What to do when rain stops play - business interruption and the fertiliser services industry
Published 28 February 2017
A wet winter and turbulent spring can play havoc with farmers across the nation – but it can have a knock-on effect for the fertiliser industry as well.
Too much rain, allied with extensive riverine flooding in some regions, can turn fields into quagmires – or even leave them underwater entirely for extended periods. And that throws a curveball to fertiliser spreaders and storage depot owners, who are either unable to access fields for spreading, or may stockpile reserves of fertilisers far beyond normal levels.
Instances like these can play havoc with normal fertiliser business operations and also highlight the importance of having the right insurance program in place, according to Chris Russell from Gallagher Insurance Brokers’ Mulgrave Branch.
“I’ve spoken to a number of clients who have been adversely affected by wet weather conditions,” explains Chris. “This year seems to have been particularly problematic in many areas, but with extreme weather events in Australia set to become increasingly common in future years, it’s something every fertiliser business owner should be thinking about.”
Many AFSA members obtain their insurance through Gallagher, with the majority of policies taken out providing motor and motor liability cover through the Truckpac insurance solution.
Chris Russell points out that there are a whole range of other insurance covers available that can provide extra security and peace of mind for fertiliser business owners in uncertain times.
“An increasingly important cover is business interruption insurance – sometimes referred to as ‘Down Time Protection’,” said Chris. “If your business is unable to operate due to unforeseen circumstances – including extreme weather – this type of insurance can off-set your loss of income.”
Chris also warned against the danger of being underinsured. This is rife across all areas of Australian business, but the wet weather conditions in winter and spring have exacerbated the risk of underinsurance in the fertiliser sector.
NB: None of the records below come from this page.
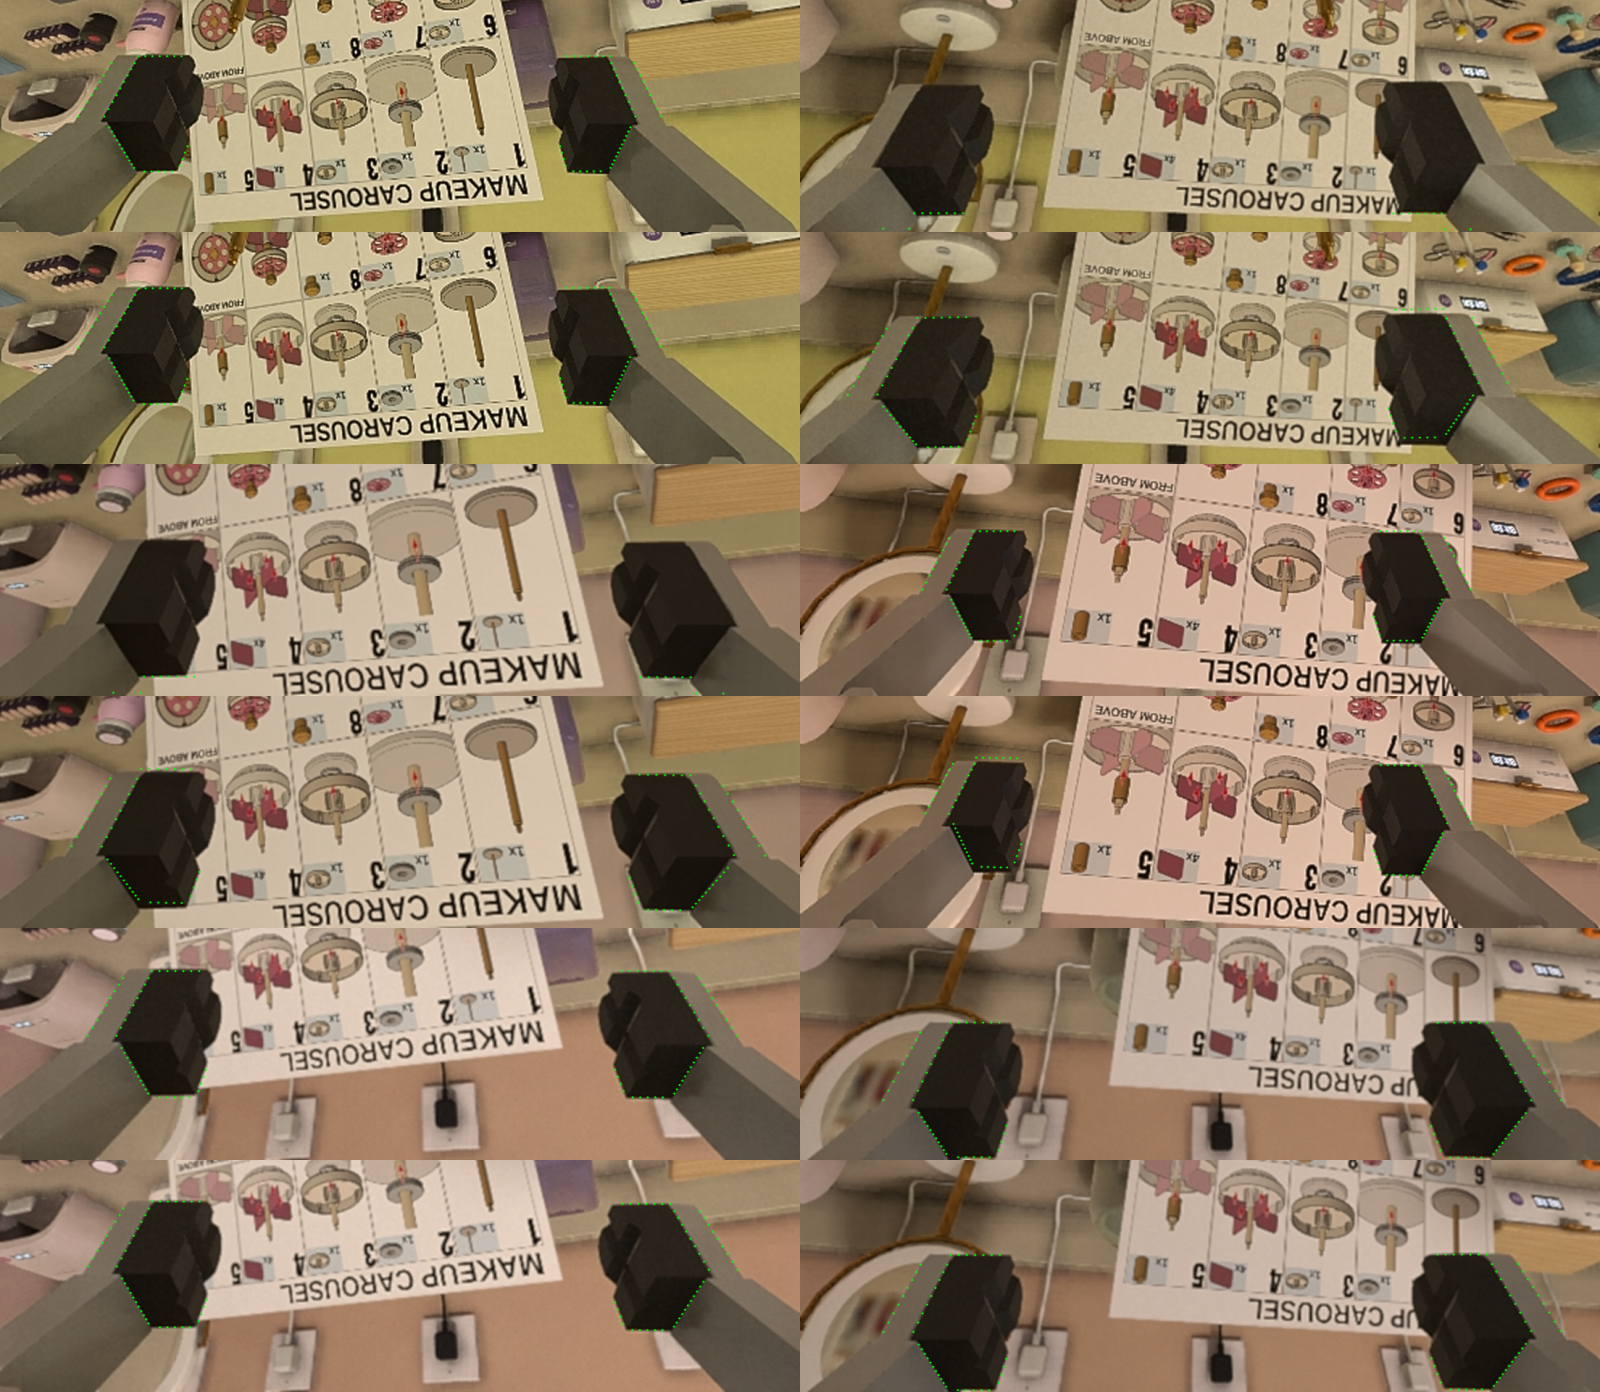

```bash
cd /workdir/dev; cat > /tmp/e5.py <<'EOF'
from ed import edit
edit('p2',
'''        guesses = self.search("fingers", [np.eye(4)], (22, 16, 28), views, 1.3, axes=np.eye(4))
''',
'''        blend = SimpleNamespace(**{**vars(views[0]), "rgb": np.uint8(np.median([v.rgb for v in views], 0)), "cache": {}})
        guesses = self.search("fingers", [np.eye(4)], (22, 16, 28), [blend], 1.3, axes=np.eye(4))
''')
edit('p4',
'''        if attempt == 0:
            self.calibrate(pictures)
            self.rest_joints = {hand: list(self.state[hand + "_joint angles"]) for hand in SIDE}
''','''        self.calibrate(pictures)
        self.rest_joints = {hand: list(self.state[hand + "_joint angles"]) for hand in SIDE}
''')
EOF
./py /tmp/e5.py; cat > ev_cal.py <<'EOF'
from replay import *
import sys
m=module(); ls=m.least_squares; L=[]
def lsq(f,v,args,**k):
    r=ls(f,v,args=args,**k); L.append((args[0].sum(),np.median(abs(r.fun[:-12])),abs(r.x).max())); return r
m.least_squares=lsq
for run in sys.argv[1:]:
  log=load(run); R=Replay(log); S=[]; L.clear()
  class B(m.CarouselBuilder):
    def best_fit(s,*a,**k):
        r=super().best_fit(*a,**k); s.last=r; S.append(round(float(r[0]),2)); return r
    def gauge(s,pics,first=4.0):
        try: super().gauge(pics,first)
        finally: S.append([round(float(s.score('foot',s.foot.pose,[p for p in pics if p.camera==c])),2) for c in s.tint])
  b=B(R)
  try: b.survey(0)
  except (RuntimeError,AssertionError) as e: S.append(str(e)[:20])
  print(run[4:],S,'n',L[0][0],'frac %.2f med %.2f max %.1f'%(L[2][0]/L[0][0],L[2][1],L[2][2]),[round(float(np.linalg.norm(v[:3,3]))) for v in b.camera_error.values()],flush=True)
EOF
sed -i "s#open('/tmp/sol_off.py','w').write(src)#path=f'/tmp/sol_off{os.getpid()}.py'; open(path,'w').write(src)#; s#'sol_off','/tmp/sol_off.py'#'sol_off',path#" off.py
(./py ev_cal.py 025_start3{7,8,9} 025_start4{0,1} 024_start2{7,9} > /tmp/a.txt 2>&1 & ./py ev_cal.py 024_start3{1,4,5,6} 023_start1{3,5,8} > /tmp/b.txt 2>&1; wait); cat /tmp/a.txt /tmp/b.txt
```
“I came across an example where a fertiliser business, which would normally have about $10,000 worth of product in reserve, found itself hugely overstocked with $500,000 worth.
“Fluctuating stock levels like this create a major risk exposure for a business, so it’s important to make sure your insurance cover can accommodate them. If you’ve got a high level of stock which isn’t properly insured, in a worst-case scenario – such as total loss of stock in a fire – the insurance payout might only be a fraction of what the product is worth.”
The easiest solution, says Chris, is for overstocked businesses to alert their broker straight away so their sums insured can be adjusted – or just to make sure that their existing cover is adequate.
“There are some excellent insurance policies on the market that have generous sub-limits to cover losses,” Chris explained. “The problem is that many business owners don’t know whether their level of cover is right, and what is really covered in their policy.
"That’s where a broker can be so useful in providing advice, finding the right insurance cover, and making sure your business and livelihood are protected.”